In many cases, the business operations of ordinary companies also have some elements of social contribution. A growing number of corporate employees may find professional fulfillment from such aspects of their companies' businesses.
The ability to find problems and solve them is crucial for identifying social causes in and around a company's operations and incorporating them into its businesses.
This ability is required at every workplace. Company employees can start up social businesses after developing professional skills and a network of contacts while working for their companies.
Some young people apparently have a strong desire to leave the rat race. We would like to believe that the emergence of social entrepreneurs is a sign of Japanese society's self-healing power. These people are products of the wealthy society this nation has built up since the end of World War II.

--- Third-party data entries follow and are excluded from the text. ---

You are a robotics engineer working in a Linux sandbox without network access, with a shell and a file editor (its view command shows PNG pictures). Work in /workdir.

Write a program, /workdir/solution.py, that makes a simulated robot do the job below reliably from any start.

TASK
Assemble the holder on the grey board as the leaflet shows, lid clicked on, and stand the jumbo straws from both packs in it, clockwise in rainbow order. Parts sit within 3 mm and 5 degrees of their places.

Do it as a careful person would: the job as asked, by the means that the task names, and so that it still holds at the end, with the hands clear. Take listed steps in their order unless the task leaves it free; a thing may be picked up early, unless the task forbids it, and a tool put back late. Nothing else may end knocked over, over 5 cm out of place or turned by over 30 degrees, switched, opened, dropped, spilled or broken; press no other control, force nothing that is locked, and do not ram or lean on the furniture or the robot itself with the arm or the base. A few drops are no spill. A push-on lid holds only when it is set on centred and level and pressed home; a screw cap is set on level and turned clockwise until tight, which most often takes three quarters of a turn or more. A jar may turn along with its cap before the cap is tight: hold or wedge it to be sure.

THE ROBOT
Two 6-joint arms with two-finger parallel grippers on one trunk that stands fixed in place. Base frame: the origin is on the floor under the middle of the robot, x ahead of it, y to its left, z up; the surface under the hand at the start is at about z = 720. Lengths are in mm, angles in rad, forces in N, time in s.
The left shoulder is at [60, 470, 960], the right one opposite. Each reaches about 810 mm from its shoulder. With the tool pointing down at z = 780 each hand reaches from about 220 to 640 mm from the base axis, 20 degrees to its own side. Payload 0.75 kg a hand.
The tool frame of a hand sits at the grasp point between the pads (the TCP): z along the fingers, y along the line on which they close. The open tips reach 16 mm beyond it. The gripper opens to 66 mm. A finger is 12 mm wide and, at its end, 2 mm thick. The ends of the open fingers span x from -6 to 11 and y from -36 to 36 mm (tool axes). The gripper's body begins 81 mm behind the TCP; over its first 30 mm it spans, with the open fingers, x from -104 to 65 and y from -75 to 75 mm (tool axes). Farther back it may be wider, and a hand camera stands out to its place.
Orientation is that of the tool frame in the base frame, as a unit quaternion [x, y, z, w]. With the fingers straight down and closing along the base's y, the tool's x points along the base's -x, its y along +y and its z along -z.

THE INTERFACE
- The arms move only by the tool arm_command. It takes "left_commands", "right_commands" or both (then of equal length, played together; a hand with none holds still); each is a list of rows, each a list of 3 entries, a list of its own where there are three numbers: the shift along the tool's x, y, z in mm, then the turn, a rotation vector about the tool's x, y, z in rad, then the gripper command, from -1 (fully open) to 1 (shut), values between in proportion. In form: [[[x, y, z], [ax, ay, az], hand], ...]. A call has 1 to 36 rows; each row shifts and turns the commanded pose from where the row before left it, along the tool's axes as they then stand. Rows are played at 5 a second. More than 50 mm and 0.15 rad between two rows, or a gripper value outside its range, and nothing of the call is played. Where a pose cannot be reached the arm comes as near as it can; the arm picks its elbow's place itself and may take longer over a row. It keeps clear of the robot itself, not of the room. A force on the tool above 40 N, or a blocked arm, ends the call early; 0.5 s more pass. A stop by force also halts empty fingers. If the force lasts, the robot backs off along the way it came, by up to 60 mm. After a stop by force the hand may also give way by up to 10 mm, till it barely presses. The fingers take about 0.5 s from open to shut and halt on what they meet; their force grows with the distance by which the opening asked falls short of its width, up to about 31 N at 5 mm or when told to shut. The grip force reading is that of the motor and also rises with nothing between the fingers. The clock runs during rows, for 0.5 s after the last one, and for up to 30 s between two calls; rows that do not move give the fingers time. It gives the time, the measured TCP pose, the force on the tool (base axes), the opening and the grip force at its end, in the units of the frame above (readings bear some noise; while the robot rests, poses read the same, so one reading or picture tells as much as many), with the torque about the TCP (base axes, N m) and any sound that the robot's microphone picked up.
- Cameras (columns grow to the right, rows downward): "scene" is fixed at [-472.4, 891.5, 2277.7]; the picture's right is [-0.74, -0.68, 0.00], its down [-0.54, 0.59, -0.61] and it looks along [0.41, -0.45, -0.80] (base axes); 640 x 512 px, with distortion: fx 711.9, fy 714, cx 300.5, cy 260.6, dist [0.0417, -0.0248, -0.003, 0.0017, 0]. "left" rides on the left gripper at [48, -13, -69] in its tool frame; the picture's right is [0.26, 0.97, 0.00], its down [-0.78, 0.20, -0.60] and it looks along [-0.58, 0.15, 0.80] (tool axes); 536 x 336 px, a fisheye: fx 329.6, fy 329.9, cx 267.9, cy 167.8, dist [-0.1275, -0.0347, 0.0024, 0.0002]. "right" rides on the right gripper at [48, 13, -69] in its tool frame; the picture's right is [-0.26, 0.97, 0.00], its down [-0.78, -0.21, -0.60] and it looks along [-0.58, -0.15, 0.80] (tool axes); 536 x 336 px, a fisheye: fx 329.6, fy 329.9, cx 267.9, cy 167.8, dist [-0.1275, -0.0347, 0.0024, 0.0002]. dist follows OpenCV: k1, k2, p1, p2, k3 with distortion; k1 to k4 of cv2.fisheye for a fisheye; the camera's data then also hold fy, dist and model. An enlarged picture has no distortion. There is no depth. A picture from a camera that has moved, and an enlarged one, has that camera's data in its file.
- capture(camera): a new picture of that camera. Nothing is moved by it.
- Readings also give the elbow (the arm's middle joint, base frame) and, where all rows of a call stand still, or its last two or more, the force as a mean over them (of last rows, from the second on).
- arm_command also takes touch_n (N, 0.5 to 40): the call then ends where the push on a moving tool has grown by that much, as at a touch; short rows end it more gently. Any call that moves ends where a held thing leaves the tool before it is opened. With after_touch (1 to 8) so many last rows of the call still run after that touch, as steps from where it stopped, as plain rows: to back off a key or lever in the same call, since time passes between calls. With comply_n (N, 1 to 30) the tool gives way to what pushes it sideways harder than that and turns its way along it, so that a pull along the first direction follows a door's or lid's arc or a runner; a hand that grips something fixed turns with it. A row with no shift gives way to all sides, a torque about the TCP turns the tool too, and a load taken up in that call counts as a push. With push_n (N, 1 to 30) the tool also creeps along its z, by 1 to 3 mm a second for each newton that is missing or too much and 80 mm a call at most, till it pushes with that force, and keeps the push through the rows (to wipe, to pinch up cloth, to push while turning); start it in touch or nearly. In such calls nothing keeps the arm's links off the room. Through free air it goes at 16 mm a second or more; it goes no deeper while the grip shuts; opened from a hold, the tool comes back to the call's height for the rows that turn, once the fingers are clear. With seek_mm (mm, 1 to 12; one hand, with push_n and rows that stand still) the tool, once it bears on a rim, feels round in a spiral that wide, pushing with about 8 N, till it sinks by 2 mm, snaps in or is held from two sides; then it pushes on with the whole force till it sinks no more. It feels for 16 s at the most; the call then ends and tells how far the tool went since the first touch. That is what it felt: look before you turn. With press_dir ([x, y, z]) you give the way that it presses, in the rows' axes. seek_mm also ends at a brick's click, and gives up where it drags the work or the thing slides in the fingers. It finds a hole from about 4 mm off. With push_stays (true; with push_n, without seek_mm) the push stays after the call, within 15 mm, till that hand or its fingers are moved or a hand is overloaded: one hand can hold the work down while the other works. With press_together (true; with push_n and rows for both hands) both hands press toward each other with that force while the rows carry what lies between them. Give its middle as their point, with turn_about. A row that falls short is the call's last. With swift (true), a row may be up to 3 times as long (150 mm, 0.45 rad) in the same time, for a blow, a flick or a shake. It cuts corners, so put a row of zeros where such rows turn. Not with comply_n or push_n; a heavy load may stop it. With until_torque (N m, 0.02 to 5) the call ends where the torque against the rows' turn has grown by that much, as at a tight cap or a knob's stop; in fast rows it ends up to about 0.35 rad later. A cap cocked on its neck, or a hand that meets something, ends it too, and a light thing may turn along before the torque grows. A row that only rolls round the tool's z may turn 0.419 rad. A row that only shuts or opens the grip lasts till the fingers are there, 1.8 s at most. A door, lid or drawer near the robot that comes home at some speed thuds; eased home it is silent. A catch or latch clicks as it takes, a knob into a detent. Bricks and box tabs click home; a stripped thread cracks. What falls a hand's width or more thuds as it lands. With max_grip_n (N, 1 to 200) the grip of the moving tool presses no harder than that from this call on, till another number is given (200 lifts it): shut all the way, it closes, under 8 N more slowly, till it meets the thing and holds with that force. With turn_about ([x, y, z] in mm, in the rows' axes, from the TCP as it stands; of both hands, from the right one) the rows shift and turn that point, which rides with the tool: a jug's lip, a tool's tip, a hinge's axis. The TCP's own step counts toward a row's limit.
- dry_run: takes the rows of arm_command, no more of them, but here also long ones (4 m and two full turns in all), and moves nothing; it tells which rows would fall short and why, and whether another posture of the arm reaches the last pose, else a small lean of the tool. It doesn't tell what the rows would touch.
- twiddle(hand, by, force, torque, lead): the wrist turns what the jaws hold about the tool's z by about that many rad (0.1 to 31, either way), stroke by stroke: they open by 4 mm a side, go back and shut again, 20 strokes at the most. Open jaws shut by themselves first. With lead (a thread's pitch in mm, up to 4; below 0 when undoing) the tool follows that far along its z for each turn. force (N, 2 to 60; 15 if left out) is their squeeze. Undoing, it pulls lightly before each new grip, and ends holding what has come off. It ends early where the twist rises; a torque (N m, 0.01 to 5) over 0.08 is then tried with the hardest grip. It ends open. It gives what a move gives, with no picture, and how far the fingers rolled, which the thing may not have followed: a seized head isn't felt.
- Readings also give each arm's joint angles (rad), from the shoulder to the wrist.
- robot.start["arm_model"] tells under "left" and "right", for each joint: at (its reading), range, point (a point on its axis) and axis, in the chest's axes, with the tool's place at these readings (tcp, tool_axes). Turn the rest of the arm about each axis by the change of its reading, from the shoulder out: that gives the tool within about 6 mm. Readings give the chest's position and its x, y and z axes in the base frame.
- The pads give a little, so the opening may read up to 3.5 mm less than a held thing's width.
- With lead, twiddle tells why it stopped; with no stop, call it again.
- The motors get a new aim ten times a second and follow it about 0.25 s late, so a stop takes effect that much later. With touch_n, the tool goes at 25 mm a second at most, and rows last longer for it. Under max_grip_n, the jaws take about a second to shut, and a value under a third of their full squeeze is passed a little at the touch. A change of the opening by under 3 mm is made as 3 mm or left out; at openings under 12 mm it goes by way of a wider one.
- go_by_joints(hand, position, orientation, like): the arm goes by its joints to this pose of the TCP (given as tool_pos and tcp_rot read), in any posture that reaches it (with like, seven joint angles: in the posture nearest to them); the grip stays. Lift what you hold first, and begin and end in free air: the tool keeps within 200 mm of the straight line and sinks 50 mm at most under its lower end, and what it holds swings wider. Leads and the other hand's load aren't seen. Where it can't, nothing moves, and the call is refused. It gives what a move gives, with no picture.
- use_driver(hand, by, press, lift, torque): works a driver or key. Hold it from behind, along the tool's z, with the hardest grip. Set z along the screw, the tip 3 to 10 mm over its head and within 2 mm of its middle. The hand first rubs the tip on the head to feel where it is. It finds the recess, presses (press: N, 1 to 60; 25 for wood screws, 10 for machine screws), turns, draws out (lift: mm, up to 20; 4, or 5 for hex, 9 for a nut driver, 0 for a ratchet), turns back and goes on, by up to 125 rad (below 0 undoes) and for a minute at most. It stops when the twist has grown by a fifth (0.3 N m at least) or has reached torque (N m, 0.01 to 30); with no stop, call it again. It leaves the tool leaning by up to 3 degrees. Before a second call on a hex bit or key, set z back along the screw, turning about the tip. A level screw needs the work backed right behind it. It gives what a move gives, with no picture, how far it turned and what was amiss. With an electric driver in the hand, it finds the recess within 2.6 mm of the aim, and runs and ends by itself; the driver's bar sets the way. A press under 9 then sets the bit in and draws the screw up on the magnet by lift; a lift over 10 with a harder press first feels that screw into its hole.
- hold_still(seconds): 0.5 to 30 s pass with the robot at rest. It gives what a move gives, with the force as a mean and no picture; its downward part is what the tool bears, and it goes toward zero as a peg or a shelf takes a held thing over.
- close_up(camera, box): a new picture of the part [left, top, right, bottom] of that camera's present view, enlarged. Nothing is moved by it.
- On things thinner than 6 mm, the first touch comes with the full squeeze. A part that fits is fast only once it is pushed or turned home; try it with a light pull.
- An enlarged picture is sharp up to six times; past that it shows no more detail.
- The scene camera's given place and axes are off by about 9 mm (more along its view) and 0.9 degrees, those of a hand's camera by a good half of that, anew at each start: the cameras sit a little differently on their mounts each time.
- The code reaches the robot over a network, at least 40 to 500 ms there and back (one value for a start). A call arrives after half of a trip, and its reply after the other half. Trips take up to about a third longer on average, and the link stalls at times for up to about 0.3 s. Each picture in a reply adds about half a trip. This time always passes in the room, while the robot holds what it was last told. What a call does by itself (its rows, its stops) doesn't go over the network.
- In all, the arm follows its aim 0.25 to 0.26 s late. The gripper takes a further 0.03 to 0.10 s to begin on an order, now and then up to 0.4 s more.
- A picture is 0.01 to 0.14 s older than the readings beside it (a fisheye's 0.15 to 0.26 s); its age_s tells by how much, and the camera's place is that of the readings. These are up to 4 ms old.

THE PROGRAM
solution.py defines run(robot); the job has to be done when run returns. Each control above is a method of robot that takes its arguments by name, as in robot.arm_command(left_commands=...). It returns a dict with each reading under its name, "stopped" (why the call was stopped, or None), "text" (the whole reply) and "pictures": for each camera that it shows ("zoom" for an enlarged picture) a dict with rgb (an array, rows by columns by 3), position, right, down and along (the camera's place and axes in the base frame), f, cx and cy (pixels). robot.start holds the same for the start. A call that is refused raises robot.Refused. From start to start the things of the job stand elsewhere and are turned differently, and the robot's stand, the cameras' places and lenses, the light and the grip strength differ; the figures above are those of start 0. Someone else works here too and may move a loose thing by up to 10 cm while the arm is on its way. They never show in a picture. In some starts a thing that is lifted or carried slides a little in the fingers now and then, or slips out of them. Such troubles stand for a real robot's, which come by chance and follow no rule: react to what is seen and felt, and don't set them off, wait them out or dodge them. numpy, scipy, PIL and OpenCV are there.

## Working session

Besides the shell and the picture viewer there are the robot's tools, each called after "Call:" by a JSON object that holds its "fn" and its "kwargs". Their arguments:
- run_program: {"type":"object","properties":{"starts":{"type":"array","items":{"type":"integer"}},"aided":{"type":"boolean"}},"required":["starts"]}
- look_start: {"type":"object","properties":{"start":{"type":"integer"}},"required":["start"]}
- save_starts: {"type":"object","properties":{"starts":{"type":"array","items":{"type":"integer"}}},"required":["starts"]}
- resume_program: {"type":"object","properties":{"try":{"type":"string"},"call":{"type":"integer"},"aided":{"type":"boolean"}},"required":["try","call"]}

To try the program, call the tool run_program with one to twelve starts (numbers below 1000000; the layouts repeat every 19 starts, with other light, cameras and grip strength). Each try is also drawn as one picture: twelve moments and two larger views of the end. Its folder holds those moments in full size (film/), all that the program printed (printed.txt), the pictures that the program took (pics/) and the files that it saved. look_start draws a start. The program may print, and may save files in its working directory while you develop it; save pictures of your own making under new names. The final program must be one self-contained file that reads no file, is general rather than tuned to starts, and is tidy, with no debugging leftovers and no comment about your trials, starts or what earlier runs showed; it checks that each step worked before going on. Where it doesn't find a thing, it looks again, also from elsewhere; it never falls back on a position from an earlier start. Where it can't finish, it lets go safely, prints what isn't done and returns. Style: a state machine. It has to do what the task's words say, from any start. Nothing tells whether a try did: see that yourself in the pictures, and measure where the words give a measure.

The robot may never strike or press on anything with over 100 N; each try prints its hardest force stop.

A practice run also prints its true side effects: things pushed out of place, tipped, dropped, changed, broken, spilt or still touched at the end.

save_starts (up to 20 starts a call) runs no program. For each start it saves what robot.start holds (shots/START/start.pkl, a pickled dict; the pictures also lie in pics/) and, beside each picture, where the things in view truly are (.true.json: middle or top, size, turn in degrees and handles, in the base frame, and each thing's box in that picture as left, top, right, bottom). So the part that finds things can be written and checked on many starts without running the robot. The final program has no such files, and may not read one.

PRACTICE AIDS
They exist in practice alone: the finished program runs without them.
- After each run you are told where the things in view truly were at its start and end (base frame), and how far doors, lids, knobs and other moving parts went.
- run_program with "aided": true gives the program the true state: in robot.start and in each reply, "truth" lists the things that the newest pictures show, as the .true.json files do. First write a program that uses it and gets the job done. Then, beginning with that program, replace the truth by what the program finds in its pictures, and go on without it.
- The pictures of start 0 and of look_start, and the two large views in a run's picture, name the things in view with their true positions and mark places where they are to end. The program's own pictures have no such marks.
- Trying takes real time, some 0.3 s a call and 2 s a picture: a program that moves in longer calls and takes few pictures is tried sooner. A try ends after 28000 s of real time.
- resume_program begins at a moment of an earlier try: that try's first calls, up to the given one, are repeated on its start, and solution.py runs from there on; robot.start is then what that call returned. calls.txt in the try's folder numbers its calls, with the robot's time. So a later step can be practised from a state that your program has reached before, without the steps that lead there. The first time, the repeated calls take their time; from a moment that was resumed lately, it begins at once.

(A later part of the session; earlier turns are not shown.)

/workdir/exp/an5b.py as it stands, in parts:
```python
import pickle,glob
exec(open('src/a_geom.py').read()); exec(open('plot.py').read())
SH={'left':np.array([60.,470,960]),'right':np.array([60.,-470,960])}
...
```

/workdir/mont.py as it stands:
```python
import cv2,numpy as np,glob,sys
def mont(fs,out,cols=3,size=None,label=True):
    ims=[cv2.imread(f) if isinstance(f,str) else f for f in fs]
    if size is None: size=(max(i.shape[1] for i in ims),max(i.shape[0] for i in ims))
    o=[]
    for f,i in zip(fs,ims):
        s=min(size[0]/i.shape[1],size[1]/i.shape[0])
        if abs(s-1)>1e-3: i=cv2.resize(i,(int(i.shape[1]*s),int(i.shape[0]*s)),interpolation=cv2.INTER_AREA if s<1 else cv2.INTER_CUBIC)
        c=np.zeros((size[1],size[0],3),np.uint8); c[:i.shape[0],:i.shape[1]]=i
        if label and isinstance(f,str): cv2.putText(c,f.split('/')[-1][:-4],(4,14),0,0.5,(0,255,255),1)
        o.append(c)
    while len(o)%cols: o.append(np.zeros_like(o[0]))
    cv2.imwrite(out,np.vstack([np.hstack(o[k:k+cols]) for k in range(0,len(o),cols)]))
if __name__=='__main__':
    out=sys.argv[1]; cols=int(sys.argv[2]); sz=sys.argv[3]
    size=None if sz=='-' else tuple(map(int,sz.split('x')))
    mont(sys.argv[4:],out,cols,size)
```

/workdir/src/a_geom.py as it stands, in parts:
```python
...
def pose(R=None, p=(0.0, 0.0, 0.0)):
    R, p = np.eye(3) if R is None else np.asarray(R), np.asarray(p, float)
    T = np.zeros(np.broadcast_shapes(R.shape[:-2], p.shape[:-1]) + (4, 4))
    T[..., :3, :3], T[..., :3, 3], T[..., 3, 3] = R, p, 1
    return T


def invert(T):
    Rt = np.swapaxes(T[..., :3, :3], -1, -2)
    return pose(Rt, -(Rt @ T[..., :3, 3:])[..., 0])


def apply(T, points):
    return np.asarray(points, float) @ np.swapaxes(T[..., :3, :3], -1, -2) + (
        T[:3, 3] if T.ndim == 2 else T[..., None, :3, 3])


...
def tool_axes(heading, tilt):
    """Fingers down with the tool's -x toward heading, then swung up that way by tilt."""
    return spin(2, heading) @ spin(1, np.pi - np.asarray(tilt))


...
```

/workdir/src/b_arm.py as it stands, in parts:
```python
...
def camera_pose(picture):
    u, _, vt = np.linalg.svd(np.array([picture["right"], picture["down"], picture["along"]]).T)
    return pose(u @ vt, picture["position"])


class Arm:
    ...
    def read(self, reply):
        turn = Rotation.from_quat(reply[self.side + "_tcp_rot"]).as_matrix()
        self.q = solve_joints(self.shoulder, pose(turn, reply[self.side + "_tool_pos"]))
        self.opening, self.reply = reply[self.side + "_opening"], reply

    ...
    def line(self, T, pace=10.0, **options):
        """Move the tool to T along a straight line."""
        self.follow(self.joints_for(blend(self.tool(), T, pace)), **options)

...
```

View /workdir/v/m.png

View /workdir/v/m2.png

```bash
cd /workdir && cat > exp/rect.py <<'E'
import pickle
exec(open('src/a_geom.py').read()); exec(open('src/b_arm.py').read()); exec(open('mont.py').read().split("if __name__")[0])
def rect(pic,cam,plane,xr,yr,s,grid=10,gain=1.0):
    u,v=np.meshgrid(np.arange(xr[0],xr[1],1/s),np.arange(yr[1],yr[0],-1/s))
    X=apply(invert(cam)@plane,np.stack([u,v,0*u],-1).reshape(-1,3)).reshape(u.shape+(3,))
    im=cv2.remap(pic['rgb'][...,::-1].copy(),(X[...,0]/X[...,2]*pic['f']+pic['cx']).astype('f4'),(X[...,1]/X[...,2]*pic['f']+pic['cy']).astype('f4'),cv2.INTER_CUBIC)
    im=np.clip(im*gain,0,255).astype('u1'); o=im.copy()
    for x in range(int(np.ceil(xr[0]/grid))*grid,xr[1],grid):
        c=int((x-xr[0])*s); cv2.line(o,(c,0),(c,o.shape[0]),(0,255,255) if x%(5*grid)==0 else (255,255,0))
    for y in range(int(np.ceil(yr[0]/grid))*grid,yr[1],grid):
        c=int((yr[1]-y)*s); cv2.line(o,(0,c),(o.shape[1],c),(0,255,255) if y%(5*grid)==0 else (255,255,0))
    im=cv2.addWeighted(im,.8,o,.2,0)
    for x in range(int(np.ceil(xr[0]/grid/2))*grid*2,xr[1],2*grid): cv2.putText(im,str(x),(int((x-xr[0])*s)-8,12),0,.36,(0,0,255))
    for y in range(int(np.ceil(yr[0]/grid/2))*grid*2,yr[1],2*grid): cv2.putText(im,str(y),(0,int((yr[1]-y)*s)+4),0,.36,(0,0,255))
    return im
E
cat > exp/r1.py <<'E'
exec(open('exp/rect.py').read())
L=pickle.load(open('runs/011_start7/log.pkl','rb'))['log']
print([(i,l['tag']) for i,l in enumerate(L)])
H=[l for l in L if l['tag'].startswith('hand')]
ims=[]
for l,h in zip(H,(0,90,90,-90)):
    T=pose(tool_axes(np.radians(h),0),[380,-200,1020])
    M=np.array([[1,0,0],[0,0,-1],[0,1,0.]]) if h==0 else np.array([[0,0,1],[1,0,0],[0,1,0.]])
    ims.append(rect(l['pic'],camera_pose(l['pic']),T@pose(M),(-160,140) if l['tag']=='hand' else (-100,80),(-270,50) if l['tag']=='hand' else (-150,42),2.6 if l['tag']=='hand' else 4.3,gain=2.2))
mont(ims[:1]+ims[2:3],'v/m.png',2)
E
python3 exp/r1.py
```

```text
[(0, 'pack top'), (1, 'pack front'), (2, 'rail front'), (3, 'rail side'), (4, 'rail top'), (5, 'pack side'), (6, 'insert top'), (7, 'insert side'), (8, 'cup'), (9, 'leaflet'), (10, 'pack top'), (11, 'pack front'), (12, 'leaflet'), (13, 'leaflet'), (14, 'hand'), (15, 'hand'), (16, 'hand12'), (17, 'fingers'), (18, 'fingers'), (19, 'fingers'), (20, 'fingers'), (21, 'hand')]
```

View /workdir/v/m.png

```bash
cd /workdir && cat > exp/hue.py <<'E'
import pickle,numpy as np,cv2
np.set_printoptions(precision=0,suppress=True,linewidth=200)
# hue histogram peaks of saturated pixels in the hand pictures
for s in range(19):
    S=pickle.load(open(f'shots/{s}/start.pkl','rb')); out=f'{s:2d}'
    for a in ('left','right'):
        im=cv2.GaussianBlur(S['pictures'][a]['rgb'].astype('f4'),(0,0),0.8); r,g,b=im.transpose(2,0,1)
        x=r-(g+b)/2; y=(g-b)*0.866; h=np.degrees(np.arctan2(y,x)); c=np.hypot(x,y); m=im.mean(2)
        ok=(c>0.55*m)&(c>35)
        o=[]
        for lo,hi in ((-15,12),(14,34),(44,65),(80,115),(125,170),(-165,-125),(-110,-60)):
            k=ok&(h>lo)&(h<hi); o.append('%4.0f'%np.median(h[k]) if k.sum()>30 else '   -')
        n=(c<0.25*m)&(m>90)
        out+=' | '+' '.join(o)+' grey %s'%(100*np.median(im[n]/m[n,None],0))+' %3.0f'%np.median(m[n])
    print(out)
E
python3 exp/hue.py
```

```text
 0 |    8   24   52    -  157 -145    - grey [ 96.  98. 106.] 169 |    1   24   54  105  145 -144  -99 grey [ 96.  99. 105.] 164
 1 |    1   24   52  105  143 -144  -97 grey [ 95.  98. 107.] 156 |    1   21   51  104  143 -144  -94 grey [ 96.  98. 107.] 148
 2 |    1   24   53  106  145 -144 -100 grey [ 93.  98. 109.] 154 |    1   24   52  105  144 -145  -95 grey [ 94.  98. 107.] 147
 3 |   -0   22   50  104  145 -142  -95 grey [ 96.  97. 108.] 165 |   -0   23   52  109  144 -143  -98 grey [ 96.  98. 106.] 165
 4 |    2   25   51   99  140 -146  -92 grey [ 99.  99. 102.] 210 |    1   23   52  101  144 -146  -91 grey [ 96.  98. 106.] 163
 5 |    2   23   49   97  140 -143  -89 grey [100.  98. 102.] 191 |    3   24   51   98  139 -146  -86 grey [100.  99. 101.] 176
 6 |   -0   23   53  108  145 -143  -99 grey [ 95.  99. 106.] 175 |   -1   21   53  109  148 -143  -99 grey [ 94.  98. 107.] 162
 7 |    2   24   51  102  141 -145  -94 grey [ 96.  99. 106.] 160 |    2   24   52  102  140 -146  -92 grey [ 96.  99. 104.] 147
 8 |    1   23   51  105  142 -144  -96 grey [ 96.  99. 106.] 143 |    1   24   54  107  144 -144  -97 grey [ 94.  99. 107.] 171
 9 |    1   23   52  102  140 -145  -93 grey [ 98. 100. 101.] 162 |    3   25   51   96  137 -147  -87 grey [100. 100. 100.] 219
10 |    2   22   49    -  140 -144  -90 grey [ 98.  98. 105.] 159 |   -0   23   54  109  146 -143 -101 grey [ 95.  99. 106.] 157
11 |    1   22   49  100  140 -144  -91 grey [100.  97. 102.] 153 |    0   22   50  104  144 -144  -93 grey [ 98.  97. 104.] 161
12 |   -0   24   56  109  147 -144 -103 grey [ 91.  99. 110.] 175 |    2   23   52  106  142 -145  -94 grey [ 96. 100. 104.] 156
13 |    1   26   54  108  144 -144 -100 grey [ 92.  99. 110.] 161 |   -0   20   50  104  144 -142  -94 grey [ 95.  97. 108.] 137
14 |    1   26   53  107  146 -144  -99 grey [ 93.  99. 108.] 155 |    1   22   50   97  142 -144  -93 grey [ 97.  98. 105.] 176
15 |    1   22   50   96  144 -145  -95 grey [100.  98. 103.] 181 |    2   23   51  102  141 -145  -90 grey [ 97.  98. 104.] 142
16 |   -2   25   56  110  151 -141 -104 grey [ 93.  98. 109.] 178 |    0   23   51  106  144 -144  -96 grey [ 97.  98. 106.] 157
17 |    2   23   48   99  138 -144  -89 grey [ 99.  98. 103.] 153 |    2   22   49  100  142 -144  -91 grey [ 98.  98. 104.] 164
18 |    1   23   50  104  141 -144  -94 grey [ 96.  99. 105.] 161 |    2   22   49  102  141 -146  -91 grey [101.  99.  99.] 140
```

The nation's postwar economic development was supported by "corporate warriors" immersed in Japanese corporate culture. But those days are long gone. We should provide support to people searching for a new way of living and working.
Path to true affluence
Almost all social entrepreneurs experience trouble in dealing with administrations that show little sympathy to what they are doing. This can probably be explained partly by the proliferation of unscrupulous businesses that prey on poor people. It is often difficult to distinguish dubious businesses from conscientious companies committed to social causes.
But the problem can also be traced to the widespread tendency among bureaucrats to regard social entrepreneurs and similar people as unwelcome "intruders" who invade the government's turf. Rather, bureaucrats should accept them as partners who offer efficient solutions to problems the government can't deal with effectively. Officials should make good use of these partners' ability to identify problems with existing systems and regulations and reform them.
We hope people protected by existing frameworks will turn the advent of this new type of entrepreneurs into an opportunity to change themselves, instead of rejecting such newcomers.
Japan has achieved a level of material wealth that is higher than in most other countries. But various systems of the country are showing troubling signs that they can no longer work in their current forms.
Sorting out these system problems to set the stage for further evolution of the economy will lead to true affluence in this society.